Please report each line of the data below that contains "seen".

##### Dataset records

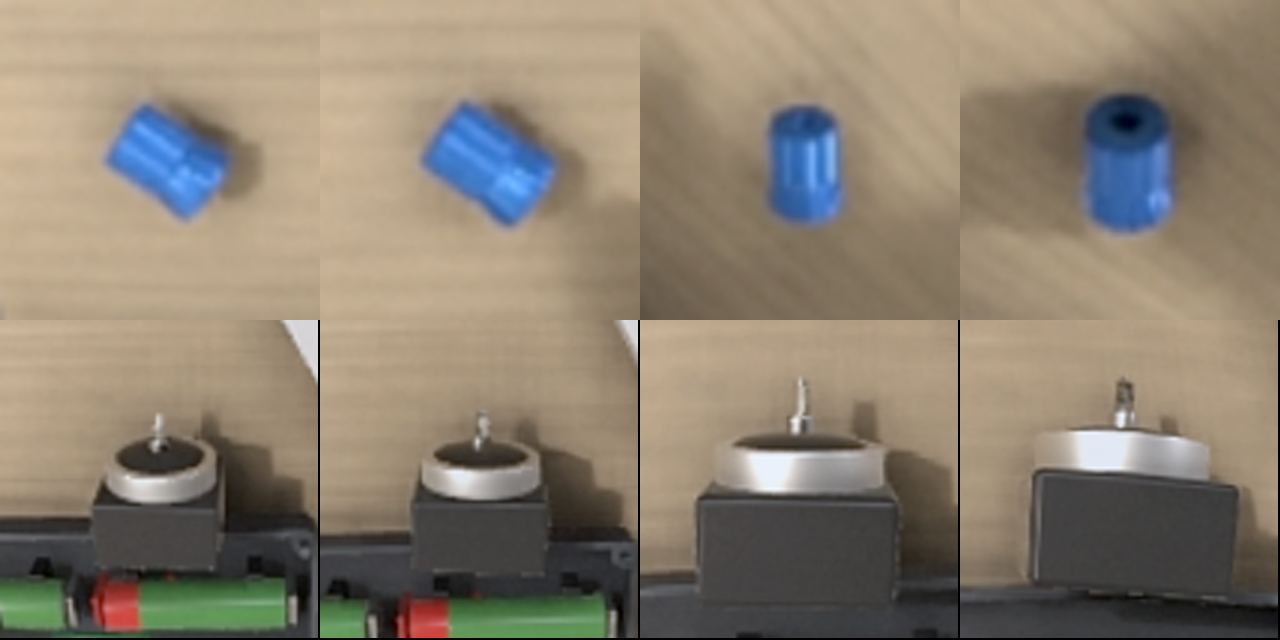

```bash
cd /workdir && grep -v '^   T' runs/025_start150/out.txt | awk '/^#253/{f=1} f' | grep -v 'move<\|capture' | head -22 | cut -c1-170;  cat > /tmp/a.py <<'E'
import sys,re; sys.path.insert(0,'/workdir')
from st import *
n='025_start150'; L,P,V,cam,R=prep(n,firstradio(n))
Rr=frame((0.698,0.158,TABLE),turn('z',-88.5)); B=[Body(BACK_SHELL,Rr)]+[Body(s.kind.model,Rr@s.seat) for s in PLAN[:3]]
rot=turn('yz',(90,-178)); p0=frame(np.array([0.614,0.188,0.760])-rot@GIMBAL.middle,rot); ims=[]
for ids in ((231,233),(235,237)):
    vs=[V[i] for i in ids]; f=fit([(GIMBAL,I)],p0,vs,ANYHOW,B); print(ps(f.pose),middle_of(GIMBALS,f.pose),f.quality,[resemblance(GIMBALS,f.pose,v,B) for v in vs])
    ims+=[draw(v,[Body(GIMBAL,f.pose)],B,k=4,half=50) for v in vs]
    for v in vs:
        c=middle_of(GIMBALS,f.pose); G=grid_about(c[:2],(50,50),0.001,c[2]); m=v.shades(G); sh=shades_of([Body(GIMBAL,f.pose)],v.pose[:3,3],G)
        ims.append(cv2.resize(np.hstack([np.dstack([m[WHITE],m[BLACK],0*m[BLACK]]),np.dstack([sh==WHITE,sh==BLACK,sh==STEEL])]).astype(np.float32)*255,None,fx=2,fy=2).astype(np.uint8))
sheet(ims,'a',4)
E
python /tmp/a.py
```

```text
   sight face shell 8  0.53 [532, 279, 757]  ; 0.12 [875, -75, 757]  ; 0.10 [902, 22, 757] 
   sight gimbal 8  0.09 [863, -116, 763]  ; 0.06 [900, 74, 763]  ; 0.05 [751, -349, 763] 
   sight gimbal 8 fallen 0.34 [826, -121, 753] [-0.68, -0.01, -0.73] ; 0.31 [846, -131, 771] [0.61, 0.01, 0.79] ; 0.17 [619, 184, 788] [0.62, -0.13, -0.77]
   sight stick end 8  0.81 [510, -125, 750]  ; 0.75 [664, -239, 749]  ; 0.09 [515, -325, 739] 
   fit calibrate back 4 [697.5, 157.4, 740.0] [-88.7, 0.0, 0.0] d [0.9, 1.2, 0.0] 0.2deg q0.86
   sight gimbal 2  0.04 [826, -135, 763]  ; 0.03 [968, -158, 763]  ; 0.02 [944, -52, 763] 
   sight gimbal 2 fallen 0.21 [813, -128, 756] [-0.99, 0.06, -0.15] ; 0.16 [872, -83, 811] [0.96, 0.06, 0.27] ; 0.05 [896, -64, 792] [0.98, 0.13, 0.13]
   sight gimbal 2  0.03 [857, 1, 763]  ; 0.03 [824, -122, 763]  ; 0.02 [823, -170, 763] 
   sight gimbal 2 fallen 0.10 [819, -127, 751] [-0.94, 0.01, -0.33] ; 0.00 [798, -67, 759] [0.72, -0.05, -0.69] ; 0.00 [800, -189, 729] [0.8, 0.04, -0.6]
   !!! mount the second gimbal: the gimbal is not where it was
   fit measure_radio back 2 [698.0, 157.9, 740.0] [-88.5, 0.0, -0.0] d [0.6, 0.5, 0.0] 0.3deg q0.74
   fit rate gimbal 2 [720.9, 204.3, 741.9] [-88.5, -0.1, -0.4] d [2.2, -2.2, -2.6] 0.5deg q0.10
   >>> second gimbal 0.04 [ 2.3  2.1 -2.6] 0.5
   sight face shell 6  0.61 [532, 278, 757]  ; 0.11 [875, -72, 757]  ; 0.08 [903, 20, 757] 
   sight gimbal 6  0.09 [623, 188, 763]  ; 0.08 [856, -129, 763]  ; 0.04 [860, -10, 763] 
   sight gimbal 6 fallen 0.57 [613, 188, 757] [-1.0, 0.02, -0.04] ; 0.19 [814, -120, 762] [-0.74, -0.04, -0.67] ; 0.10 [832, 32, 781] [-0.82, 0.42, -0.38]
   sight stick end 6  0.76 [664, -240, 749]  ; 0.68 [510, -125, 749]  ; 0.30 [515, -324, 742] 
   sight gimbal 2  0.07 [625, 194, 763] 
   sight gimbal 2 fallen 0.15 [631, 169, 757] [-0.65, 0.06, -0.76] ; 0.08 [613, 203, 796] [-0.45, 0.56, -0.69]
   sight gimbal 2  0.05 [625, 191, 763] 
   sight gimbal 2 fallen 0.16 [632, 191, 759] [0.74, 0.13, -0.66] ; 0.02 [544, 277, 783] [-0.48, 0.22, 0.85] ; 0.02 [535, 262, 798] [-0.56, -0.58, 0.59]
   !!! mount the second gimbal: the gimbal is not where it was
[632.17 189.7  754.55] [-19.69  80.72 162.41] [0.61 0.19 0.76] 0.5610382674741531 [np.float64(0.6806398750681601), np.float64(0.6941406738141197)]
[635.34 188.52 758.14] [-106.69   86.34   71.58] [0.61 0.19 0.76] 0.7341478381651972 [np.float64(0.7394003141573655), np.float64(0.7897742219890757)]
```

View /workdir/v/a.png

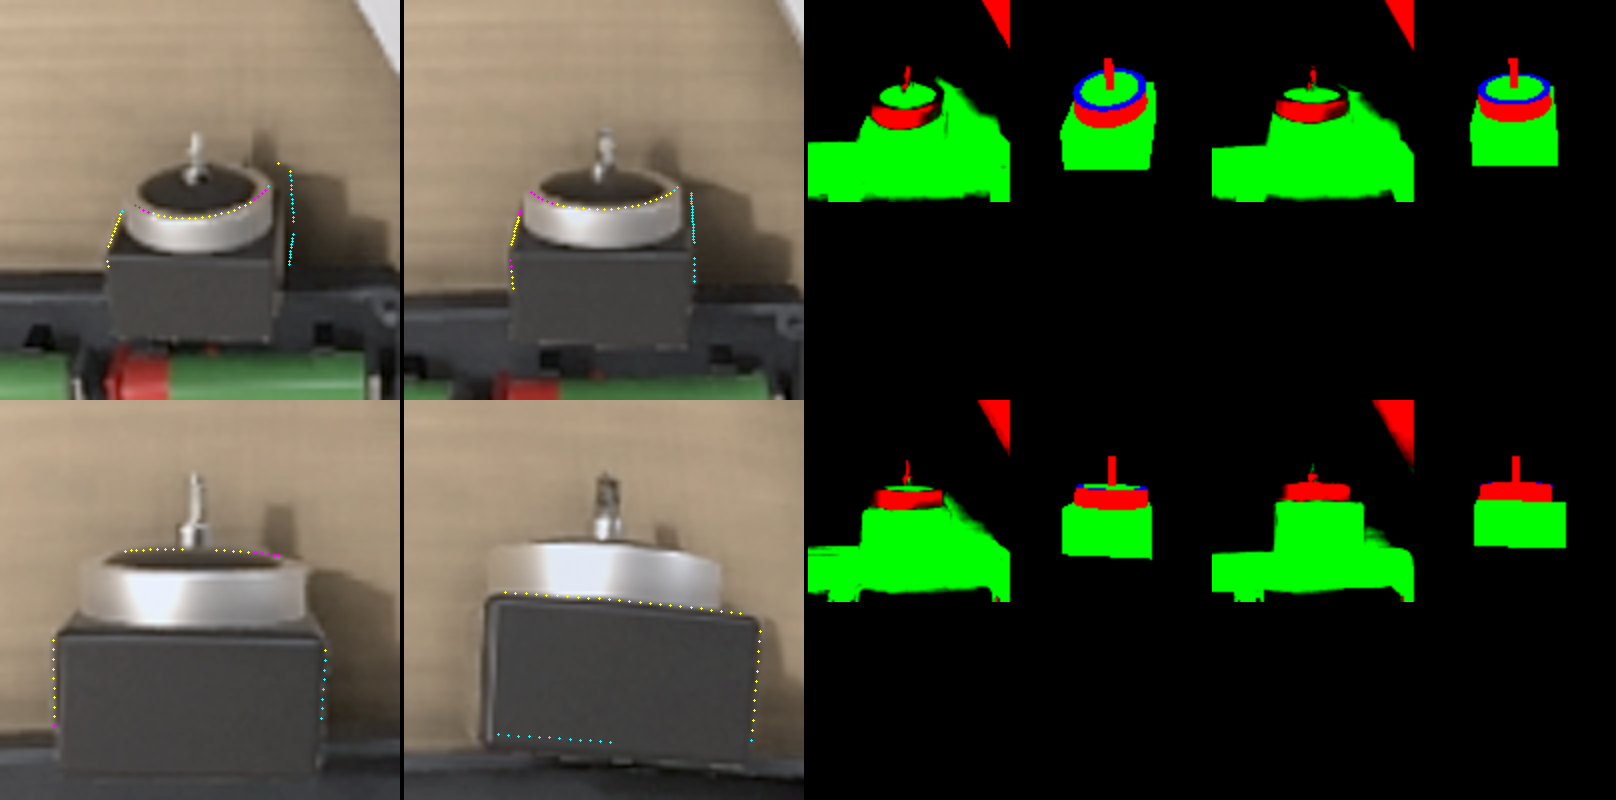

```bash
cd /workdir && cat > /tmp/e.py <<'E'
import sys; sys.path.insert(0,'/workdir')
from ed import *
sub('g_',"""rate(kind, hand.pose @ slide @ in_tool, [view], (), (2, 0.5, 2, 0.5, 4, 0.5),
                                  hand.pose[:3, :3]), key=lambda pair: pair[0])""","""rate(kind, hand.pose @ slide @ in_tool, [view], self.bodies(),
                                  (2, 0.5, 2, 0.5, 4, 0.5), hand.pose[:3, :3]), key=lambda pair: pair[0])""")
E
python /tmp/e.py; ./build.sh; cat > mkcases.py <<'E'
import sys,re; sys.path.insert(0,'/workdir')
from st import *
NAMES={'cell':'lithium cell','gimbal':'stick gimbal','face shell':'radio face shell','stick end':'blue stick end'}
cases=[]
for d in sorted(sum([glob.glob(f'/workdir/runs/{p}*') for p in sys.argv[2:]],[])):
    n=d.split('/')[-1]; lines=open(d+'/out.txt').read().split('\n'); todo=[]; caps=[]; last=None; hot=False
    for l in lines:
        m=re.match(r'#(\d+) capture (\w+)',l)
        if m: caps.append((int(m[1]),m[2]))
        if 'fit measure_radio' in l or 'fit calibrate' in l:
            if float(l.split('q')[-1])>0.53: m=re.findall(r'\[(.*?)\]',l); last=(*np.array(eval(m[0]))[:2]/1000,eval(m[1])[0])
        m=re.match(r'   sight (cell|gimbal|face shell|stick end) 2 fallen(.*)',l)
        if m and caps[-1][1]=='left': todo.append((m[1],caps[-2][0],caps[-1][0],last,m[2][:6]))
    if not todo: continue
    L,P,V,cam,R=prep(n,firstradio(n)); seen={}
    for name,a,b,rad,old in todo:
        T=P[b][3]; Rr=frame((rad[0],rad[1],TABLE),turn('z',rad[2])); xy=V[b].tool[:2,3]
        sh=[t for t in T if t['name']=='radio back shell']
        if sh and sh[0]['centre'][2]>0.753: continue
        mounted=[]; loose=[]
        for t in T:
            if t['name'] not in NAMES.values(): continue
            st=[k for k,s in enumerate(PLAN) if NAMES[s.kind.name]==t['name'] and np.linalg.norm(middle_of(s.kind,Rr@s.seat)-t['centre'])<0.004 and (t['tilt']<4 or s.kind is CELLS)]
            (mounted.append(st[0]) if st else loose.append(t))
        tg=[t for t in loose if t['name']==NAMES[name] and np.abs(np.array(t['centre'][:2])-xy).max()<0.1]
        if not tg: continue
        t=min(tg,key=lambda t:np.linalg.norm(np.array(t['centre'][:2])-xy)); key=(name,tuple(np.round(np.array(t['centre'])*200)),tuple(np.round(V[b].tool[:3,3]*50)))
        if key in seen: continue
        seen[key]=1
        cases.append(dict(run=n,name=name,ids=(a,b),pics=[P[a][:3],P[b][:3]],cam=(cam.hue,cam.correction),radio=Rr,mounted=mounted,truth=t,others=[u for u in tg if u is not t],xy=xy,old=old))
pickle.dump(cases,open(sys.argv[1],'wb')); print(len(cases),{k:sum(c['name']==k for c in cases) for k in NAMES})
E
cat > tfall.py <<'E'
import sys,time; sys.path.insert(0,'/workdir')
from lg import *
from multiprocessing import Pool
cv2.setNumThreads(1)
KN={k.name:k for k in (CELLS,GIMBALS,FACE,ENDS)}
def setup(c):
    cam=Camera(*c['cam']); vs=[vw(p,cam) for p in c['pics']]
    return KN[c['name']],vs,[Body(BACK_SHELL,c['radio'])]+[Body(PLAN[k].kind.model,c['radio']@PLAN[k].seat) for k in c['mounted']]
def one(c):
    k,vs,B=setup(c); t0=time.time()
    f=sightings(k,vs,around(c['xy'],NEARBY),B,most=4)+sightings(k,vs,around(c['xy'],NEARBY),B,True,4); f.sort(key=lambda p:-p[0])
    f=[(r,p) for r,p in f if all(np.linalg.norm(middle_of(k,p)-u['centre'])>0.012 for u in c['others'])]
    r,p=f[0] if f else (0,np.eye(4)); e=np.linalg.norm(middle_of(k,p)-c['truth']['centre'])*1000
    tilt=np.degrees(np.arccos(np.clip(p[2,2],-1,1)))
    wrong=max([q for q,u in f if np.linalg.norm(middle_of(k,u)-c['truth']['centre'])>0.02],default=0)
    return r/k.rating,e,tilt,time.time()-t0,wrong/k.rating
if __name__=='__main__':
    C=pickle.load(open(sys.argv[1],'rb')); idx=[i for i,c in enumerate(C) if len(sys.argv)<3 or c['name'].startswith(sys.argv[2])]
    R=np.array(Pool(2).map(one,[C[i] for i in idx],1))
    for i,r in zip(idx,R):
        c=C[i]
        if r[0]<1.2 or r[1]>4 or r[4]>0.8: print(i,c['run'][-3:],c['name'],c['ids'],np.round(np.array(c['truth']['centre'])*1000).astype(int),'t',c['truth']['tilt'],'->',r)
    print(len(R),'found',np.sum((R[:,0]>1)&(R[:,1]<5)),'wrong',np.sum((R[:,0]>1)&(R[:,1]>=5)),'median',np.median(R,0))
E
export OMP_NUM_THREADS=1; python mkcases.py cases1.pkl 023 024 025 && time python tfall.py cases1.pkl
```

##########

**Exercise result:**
    L,P,V,cam,R=prep(n,firstradio(n)); seen={}
        if key in seen: continue
        seen[key]=1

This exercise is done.